Au vu de l’ensemble de ces éléments, le SPC était fondé à retenir que la recourante connaissait l’existence de ces contrats d’assurance et, qu’en ayant tu ces éléments de fortune, elle ne pouvait se prévaloir de sa bonne foi.

Par ailleurs, la recourante a utilisé la somme reçue à la suite du rachat des polices d’assurance aux fins, selon ses dires, de rembourser des personnes qui l’avaient soutenue.
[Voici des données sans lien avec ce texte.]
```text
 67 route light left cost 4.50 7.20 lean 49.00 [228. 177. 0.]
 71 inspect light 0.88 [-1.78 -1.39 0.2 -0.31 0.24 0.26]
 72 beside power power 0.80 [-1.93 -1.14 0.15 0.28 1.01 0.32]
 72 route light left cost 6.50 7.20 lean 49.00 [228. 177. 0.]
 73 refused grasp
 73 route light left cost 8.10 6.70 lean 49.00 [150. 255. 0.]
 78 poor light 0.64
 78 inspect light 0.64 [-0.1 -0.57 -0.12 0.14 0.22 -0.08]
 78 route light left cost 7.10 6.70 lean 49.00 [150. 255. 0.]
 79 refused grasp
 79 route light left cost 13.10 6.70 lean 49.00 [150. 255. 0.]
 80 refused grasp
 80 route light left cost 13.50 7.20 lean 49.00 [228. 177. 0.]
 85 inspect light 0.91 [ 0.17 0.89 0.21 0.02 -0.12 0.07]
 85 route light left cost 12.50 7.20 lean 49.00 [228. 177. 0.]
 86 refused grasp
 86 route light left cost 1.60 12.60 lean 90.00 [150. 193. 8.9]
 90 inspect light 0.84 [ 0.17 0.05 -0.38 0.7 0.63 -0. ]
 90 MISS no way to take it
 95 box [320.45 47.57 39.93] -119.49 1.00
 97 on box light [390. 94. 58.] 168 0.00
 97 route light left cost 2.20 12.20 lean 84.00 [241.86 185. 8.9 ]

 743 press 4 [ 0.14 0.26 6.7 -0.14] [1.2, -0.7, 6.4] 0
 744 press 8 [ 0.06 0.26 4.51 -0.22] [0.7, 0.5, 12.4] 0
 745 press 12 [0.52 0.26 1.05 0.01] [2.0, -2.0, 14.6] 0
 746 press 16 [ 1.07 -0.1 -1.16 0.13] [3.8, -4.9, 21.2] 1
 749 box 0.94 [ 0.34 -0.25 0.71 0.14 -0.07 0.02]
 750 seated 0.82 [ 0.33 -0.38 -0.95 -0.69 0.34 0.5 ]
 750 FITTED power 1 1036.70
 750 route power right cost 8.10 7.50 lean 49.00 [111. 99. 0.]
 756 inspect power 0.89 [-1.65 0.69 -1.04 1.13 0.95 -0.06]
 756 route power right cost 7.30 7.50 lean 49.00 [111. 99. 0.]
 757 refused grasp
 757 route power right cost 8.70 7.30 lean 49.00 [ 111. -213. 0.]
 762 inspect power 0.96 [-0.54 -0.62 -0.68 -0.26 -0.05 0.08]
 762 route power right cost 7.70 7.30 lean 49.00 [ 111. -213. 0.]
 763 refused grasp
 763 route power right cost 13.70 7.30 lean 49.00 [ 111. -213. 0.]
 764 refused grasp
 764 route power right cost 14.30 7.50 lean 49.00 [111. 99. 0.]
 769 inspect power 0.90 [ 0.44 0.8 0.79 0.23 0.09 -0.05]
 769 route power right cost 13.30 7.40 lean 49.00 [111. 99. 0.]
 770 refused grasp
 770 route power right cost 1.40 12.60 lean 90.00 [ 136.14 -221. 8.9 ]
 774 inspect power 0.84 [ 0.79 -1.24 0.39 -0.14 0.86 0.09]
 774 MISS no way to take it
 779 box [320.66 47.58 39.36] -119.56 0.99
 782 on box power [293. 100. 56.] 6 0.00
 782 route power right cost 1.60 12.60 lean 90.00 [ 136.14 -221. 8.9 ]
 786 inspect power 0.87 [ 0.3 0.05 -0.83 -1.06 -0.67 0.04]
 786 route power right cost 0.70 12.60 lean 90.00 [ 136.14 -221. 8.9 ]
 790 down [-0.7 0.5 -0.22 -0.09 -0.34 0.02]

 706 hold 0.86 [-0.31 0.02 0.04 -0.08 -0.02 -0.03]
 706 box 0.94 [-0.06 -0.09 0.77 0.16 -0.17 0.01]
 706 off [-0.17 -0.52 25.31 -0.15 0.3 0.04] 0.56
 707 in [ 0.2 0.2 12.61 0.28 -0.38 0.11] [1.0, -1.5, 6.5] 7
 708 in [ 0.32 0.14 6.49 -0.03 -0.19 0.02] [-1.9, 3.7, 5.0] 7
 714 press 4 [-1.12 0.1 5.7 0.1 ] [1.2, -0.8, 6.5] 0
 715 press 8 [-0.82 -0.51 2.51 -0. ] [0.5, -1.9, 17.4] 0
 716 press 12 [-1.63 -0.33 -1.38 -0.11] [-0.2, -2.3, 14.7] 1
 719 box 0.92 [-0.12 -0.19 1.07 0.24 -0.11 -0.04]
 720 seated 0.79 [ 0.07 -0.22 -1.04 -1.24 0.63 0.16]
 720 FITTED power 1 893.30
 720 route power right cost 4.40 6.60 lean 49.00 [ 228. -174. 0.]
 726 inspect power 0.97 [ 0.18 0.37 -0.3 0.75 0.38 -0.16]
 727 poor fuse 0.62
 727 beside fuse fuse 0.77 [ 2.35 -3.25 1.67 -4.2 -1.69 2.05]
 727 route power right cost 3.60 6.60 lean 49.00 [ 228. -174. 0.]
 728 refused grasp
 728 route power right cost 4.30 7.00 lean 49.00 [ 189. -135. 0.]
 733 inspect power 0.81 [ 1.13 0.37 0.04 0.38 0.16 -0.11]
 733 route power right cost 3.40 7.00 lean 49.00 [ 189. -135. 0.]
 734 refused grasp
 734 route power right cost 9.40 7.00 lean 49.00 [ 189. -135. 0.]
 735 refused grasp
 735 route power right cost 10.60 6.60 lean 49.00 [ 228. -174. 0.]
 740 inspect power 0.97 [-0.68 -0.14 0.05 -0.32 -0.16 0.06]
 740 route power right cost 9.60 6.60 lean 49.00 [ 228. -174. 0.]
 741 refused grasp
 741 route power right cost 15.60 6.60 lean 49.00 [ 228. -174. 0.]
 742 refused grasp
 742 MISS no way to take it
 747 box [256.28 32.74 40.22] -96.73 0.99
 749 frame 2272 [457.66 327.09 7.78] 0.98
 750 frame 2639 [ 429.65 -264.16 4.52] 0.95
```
Pour cette raison également, à teneur de la jurisprudence constante en la matière, elle ne peut se prévaloir de sa bonne foi.

La deuxième condition, à savoir celle de la situation difficile que pourrait engendrer le remboursement, n'a pas lieu d'être traitée, les conditions posées par l'art. 42 al. 1 LIASI étant cumulatives.

La décision refusant la remise étant fondée, le recours sera rejeté.

5) Vu la nature du litige et son issue, il ne sera ni perçu d'émolument ni alloué d'indemnité de procédure (art. 87 LPA).

 

* * * * *

PAR CES MOTIFS
LA CHAMBRE ADMINISTRATIVE

à la forme :

déclare recevable le recours interjeté le 11 décembre 2020 par Madame A_______ contre la décision du service des prestations complémentaires du 12 novembre 2020 ;

au fond :

le rejette ;

dit qu’il n’est pas perçu d’émolument ni alloué d’indemnité de procédure ;

dit que conformément aux art. 82 ss de la loi fédérale sur le Tribunal fédéral du 17 juin 2005 (LTF - RS 173.110), le présent arrêt peut être porté dans les trente jours qui suivent sa notification par-devant le Tribunal fédéral, par la voie du recours en matière de droit public ; le mémoire de recours doit indiquer les conclusions, motifs et moyens de preuve et porter la signature du recourant ou de son mandataire ; il doit être adressé au Tribunal fédéral, Schweizerhofquai 6, 6004 Lucerne, par voie postale ou par voie électronique aux conditions de l'art. 42 LTF. Le présent arrêt et les pièces en possession du recourant, invoquées comme moyens de preuve, doivent être joints à l'envoi ;

communique le présent arrêt à Madame A_______ ainsi qu'au service des prestations complémentaires.

Siégeant : Mme Krauskopf, présidente, Mmes Payot Zen-Ruffinen et Lauber, juges.

Au nom de la chambre administrative :

le greffier-juriste :

 

 

F. Scheffre

 

la présidente siégeant :

 

 

F. Krauskopf

 

Copie conforme de cet arrêt a été communiquée aux parties.